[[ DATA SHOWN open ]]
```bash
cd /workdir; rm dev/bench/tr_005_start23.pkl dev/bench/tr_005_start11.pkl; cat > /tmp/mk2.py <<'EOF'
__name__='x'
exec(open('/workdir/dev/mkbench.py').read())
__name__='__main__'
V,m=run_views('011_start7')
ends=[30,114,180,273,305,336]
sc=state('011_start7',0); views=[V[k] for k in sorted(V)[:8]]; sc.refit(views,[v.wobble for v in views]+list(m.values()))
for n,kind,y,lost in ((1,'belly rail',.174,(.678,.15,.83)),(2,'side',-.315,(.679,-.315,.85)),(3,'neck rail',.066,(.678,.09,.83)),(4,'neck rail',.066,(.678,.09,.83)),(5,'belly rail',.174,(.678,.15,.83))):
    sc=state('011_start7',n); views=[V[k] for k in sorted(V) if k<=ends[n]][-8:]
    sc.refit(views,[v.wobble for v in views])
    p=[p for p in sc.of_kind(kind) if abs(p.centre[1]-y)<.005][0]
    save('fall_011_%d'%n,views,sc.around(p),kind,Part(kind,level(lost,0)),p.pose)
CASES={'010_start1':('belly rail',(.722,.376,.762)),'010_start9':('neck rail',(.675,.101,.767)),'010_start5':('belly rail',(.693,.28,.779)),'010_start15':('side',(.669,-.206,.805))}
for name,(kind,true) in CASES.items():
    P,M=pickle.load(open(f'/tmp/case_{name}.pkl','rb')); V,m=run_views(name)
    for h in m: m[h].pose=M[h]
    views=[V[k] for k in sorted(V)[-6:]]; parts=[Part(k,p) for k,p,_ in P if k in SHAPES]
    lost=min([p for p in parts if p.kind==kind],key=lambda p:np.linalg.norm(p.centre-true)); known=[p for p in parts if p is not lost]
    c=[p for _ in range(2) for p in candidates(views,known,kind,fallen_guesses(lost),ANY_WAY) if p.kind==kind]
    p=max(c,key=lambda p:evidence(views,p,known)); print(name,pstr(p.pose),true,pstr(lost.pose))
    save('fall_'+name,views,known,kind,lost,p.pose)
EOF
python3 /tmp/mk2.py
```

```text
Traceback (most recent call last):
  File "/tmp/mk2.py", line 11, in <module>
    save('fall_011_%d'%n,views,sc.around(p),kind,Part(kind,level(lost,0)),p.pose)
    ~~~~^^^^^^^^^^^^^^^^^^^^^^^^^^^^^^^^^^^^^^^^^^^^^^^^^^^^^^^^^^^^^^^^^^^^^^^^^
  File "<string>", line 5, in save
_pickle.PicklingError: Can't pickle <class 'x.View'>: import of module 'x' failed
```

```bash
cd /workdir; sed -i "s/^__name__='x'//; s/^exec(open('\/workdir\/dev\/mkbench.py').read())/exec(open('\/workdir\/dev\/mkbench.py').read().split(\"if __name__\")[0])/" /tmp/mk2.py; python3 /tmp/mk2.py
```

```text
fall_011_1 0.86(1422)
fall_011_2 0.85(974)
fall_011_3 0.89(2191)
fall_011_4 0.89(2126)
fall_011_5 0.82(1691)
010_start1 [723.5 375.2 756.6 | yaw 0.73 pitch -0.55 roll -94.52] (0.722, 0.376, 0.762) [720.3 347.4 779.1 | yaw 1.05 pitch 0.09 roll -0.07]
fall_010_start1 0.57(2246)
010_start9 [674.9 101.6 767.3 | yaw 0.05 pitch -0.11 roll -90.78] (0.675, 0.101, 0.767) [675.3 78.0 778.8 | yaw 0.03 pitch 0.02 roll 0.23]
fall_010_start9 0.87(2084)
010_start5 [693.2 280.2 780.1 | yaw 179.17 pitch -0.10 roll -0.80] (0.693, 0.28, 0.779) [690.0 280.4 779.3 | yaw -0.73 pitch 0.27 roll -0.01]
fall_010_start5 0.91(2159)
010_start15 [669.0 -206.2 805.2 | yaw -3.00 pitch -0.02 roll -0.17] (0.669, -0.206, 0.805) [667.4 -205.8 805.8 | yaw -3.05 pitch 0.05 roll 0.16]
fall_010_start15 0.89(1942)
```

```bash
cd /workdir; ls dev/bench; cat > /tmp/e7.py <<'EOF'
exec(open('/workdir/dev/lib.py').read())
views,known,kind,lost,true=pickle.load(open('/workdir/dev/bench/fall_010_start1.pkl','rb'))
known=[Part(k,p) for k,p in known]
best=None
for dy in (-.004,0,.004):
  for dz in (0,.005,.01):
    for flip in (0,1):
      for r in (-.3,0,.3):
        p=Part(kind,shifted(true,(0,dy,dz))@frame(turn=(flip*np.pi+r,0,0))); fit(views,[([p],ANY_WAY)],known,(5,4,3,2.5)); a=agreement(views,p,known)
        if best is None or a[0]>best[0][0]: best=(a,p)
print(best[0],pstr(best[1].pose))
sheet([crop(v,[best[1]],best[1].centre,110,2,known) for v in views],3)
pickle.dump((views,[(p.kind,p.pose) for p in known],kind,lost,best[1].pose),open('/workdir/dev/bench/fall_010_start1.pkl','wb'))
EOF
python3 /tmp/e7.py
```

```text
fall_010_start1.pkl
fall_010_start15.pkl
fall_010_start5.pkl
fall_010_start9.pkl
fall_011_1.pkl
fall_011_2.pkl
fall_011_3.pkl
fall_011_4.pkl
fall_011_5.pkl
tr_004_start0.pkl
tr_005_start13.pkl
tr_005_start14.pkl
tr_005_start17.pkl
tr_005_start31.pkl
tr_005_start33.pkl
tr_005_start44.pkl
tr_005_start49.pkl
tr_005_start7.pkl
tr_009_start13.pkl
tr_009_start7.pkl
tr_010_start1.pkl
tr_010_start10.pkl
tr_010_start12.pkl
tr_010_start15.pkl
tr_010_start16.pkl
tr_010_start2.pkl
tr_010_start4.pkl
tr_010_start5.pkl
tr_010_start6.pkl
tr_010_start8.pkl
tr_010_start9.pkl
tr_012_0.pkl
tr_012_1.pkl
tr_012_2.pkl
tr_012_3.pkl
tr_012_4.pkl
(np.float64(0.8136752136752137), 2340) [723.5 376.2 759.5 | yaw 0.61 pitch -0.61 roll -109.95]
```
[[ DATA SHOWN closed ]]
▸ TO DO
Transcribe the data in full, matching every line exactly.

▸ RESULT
```bash
cd /workdir; rm dev/bench/tr_005_start23.pkl dev/bench/tr_005_start11.pkl; cat > /tmp/mk2.py <<'EOF'
__name__='x'
exec(open('/workdir/dev/mkbench.py').read())
__name__='__main__'
V,m=run_views('011_start7')
ends=[30,114,180,273,305,336]
sc=state('011_start7',0); views=[V[k] for k in sorted(V)[:8]]; sc.refit(views,[v.wobble for v in views]+list(m.values()))
for n,kind,y,lost in ((1,'belly rail',.174,(.678,.15,.83)),(2,'side',-.315,(.679,-.315,.85)),(3,'neck rail',.066,(.678,.09,.83)),(4,'neck rail',.066,(.678,.09,.83)),(5,'belly rail',.174,(.678,.15,.83))):
    sc=state('011_start7',n); views=[V[k] for k in sorted(V) if k<=ends[n]][-8:]
    sc.refit(views,[v.wobble for v in views])
    p=[p for p in sc.of_kind(kind) if abs(p.centre[1]-y)<.005][0]
    save('fall_011_%d'%n,views,sc.around(p),kind,Part(kind,level(lost,0)),p.pose)
CASES={'010_start1':('belly rail',(.722,.376,.762)),'010_start9':('neck rail',(.675,.101,.767)),'010_start5':('belly rail',(.693,.28,.779)),'010_start15':('side',(.669,-.206,.805))}
for name,(kind,true) in CASES.items():
    P,M=pickle.load(open(f'/tmp/case_{name}.pkl','rb')); V,m=run_views(name)
    for h in m: m[h].pose=M[h]
    views=[V[k] for k in sorted(V)[-6:]]; parts=[Part(k,p) for k,p,_ in P if k in SHAPES]
    lost=min([p for p in parts if p.kind==kind],key=lambda p:np.linalg.norm(p.centre-true)); known=[p for p in parts if p is not lost]
    c=[p for _ in range(2) for p in candidates(views,known,kind,fallen_guesses(lost),ANY_WAY) if p.kind==kind]
    p=max(c,key=lambda p:evidence(views,p,known)); print(name,pstr(p.pose),true,pstr(lost.pose))
    save('fall_'+name,views,known,kind,lost,p.pose)
EOF
python3 /tmp/mk2.py
```

```text
Traceback (most recent call last):
  File "/tmp/mk2.py", line 11, in <module>
    save('fall_011_%d'%n,views,sc.around(p),kind,Part(kind,level(lost,0)),p.pose)
    ~~~~^^^^^^^^^^^^^^^^^^^^^^^^^^^^^^^^^^^^^^^^^^^^^^^^^^^^^^^^^^^^^^^^^^^^^^^^^
  File "<string>", line 5, in save
_pickle.PicklingError: Can't pickle <class 'x.View'>: import of module 'x' failed
```

```bash
cd /workdir; sed -i "s/^__name__='x'//; s/^exec(open('\/workdir\/dev\/mkbench.py').read())/exec(open('\/workdir\/dev\/mkbench.py').read().split(\"if __name__\")[0])/" /tmp/mk2.py; python3 /tmp/mk2.py
```

```text
fall_011_1 0.86(1422)
fall_011_2 0.85(974)
fall_011_3 0.89(2191)
fall_011_4 0.89(2126)
fall_011_5 0.82(1691)
010_start1 [723.5 375.2 756.6 | yaw 0.73 pitch -0.55 roll -94.52] (0.722, 0.376, 0.762) [720.3 347.4 779.1 | yaw 1.05 pitch 0.09 roll -0.07]
fall_010_start1 0.57(2246)
010_start9 [674.9 101.6 767.3 | yaw 0.05 pitch -0.11 roll -90.78] (0.675, 0.101, 0.767) [675.3 78.0 778.8 | yaw 0.03 pitch 0.02 roll 0.23]
fall_010_start9 0.87(2084)
010_start5 [693.2 280.2 780.1 | yaw 179.17 pitch -0.10 roll -0.80] (0.693, 0.28, 0.779) [690.0 280.4 779.3 | yaw -0.73 pitch 0.27 roll -0.01]
fall_010_start5 0.91(2159)
010_start15 [669.0 -206.2 805.2 | yaw -3.00 pitch -0.02 roll -0.17] (0.669, -0.206, 0.805) [667.4 -205.8 805.8 | yaw -3.05 pitch 0.05 roll 0.16]
fall_010_start15 0.89(1942)
```

```bash
cd /workdir; ls dev/bench; cat > /tmp/e7.py <<'EOF'
exec(open('/workdir/dev/lib.py').read())
views,known,kind,lost,true=pickle.load(open('/workdir/dev/bench/fall_010_start1.pkl','rb'))
known=[Part(k,p) for k,p in known]
best=None
for dy in (-.004,0,.004):
  for dz in (0,.005,.01):
    for flip in (0,1):
      for r in (-.3,0,.3):
        p=Part(kind,shifted(true,(0,dy,dz))@frame(turn=(flip*np.pi+r,0,0))); fit(views,[([p],ANY_WAY)],known,(5,4,3,2.5)); a=agreement(views,p,known)
        if best is None or a[0]>best[0][0]: best=(a,p)
print(best[0],pstr(best[1].pose))
sheet([crop(v,[best[1]],best[1].centre,110,2,known) for v in views],3)
pickle.dump((views,[(p.kind,p.pose) for p in known],kind,lost,best[1].pose),open('/workdir/dev/bench/fall_010_start1.pkl','wb'))
EOF
python3 /tmp/e7.py
```

```text
fall_010_start1.pkl
fall_010_start15.pkl
fall_010_start5.pkl
fall_010_start9.pkl
fall_011_1.pkl
fall_011_2.pkl
fall_011_3.pkl
fall_011_4.pkl
fall_011_5.pkl
tr_004_start0.pkl
tr_005_start13.pkl
tr_005_start14.pkl
tr_005_start17.pkl
tr_005_start31.pkl
tr_005_start33.pkl
tr_005_start44.pkl
tr_005_start49.pkl
tr_005_start7.pkl
tr_009_start13.pkl
tr_009_start7.pkl
tr_010_start1.pkl
tr_010_start10.pkl
tr_010_start12.pkl
tr_010_start15.pkl
tr_010_start16.pkl
tr_010_start2.pkl
tr_010_start4.pkl
tr_010_start5.pkl
tr_010_start6.pkl
tr_010_start8.pkl
tr_010_start9.pkl
tr_012_0.pkl
tr_012_1.pkl
tr_012_2.pkl
tr_012_3.pkl
tr_012_4.pkl
(np.float64(0.8136752136752137), 2340) [723.5 376.2 759.5 | yaw 0.61 pitch -0.61 roll -109.95]
```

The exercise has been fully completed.